XTL Biopharmaceuticals Stock

XTL Biopharmaceuticals Ltd., a biopharmaceutical company, engages in the acquisition and development of pharmaceutical drugs for the treatment of autoimmune diseases.

The company's drug, hCDR1, is a potential treatment for systemic lupus erythematosus (SLE) and Sjogren's syndrome (SS). The company's sole drug candidate is hCDR1, a Phase II-ready asset for the treatment of SLE, the most prominent type of lupus.

hCDR1 is a peptide (short protein) that is administered subcutaneously and acts as a disease-specific treatment to modify the SLE-related autoimmune process.

Two placebo controlled Phase I trials and a placebo controlled Phase 2 trial, or the PRELUDE trial, were conducted on patients with SLE by Teva Pharmaceutical Industries, Ltd. (Teva), which had previously in-licensed hCDR1 from Yeda Research and Development (Yeda). Subsequent to Teva's return of the program to Yeda, the Food and Drug Administration (FDA) directed that the primary endpoint in future trials for Lupus therapies, including those for hCDR1, should be based on either the British Isles Lupus Activity Group index (BILAG) index or the SLE Responder Index (SRI). The FDA has provided the company with written guidance confirming the acceptability of BILAG as the primary endpoint in its planned study. The company has decided to reduce its research and development expenditures in connection with the execution of clinical trials relating to hCDR1 until full funding for the trials or cooperation with a strategic partner is secured.

hCDR1 is also Phase II-ready for the treatment of SS. In preclinical studies, blood mononuclear cells obtained from blood samples of patients with primary SS (pSS) were incubated in vitro in the presence of hCDR1 and a control peptide.

The company is exploring the expansion of its IP portfolio surrounding hCDR1 and at the same time has decided to reduce its research and development expenditures in connection with execution of its clinical trials. In parallel, the company searches to identify additional assets to add to its portfolio.

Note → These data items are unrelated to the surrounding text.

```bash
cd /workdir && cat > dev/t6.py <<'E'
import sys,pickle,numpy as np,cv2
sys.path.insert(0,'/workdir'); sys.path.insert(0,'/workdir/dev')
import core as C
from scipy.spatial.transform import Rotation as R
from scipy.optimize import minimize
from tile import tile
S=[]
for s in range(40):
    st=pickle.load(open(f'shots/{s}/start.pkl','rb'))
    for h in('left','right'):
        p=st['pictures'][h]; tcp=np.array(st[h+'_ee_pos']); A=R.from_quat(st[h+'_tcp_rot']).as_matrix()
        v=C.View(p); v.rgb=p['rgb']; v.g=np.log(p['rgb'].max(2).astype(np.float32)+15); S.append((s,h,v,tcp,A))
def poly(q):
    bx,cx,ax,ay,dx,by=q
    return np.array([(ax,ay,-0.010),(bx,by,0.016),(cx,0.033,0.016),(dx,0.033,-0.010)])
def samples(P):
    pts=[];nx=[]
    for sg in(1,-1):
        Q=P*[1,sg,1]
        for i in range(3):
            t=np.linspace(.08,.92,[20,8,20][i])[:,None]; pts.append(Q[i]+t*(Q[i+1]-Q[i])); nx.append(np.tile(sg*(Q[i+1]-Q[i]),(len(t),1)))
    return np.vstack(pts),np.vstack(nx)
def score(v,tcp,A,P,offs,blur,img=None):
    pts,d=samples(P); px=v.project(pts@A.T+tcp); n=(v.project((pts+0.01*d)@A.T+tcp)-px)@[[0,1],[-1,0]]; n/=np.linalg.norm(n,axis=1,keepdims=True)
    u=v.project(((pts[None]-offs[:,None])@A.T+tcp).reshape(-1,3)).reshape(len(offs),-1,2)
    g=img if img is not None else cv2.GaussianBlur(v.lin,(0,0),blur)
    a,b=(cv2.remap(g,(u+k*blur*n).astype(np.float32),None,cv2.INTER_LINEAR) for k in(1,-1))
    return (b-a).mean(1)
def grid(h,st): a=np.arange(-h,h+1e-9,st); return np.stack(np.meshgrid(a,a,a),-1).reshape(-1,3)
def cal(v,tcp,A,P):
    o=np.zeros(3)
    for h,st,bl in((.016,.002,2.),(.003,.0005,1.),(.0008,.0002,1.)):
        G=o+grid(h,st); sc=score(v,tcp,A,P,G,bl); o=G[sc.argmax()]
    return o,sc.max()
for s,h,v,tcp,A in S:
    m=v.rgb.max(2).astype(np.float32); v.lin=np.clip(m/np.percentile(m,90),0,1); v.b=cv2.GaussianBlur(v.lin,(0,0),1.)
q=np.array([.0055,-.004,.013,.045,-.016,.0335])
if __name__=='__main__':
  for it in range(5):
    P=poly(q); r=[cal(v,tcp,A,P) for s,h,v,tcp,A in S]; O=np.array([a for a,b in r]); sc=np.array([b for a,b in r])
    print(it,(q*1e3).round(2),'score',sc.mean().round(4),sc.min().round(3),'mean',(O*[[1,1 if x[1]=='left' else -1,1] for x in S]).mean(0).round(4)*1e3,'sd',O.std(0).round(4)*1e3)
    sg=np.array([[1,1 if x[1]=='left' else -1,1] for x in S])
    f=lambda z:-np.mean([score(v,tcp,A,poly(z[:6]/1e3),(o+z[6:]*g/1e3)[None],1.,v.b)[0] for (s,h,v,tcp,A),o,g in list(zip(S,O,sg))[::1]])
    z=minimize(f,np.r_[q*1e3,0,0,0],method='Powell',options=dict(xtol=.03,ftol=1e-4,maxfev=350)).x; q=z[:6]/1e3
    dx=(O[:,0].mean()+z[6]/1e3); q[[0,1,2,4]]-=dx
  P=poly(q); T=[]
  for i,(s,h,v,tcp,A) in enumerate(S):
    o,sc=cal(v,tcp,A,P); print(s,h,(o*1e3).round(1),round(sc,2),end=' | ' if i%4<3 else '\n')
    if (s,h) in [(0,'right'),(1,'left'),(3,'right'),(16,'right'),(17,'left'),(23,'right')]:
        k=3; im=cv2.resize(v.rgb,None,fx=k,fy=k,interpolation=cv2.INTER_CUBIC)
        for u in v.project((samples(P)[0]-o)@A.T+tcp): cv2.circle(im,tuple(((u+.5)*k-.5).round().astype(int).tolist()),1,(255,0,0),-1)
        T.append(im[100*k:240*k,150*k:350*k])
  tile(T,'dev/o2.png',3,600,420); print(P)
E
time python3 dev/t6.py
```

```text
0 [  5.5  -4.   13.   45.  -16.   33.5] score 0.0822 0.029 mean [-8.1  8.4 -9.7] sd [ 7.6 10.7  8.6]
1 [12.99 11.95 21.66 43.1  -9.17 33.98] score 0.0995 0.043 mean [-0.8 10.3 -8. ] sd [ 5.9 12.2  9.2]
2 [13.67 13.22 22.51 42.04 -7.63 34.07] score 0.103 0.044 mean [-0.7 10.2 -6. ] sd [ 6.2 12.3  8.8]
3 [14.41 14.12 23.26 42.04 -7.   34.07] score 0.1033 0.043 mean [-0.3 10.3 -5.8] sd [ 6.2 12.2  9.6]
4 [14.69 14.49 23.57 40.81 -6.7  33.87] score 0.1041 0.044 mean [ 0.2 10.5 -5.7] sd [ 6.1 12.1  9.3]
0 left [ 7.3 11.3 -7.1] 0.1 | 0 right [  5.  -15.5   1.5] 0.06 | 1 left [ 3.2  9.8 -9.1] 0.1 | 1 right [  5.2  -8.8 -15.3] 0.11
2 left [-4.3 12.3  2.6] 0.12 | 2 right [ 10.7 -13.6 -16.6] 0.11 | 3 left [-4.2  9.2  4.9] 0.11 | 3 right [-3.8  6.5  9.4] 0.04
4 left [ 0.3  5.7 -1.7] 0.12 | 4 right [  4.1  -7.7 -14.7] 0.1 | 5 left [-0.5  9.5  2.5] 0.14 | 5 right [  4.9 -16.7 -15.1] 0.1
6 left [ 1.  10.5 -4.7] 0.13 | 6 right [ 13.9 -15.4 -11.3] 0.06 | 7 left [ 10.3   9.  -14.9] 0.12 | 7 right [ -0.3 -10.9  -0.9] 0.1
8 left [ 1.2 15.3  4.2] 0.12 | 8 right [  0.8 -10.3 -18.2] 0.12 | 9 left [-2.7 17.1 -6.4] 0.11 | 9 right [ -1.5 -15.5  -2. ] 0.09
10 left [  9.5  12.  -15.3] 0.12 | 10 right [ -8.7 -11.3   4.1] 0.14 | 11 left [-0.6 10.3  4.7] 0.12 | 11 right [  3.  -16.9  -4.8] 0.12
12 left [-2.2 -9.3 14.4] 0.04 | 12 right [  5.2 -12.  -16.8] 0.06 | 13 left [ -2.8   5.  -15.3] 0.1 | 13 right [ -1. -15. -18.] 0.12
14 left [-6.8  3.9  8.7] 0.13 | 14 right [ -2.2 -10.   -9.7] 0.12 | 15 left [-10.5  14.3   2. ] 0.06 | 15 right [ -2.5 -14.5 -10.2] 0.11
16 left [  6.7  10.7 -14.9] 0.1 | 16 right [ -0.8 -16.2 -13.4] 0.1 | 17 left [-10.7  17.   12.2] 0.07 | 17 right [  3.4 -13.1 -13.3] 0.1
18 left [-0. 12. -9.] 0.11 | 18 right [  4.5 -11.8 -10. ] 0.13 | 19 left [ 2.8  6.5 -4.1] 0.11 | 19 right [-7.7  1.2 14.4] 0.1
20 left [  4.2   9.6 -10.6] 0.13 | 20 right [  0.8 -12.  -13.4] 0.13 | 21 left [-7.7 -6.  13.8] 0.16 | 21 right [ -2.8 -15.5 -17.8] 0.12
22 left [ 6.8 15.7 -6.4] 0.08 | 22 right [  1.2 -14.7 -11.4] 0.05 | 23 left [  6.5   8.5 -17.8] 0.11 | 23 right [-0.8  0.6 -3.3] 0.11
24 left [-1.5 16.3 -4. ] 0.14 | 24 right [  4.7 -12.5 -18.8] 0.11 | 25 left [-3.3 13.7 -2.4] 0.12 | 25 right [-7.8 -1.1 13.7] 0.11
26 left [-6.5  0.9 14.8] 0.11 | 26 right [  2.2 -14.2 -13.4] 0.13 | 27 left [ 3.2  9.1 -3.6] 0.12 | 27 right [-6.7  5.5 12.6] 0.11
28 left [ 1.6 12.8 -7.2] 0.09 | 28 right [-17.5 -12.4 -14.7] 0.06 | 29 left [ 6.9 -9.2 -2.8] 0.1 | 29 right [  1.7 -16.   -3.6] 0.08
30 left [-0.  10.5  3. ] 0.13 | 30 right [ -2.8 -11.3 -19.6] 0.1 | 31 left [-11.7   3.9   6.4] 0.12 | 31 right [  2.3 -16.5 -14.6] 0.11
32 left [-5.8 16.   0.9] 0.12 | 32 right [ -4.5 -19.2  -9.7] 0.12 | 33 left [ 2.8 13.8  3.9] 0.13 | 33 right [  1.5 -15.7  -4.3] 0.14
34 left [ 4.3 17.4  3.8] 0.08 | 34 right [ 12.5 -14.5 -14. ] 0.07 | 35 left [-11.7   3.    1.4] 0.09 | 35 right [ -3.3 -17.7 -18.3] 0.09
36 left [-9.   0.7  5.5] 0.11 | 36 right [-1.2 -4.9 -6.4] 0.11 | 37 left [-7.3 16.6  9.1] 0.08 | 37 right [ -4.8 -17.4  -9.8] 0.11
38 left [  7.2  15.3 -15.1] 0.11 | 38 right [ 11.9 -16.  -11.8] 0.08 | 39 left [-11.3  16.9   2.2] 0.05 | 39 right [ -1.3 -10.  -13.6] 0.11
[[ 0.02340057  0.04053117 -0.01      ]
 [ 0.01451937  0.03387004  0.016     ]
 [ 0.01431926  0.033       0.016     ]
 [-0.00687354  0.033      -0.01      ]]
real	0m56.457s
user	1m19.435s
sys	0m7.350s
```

Licensing Agreements and Collaborations

hCDR1

The company has a license agreement with Yeda, which grants it the exclusive worldwide right to research, develop, and commercialize hCDR1 for all indications.

Strategy

As part of the company's business strategy, its policy is to file patent applications in the U.S. and internationally to cover methods of use, new chemical compounds, pharmaceutical compositions and dosing of the compounds and compositions and improvements in each of these.

The company is expanding its IP portfolio surrounding hCDR1 and has decided to reduce its research and development expenditures in connection with execution of its clinical trials until full funding for the trials or cooperation with a strategic partner is secured. In parallel, the company will look to identify additional assets to add to its portfolio.

Intellectual Property

hCDR1 for the Treatment of SLE and SS

The company has exclusively licensed from Yeda, families of patents relating to hCDR1.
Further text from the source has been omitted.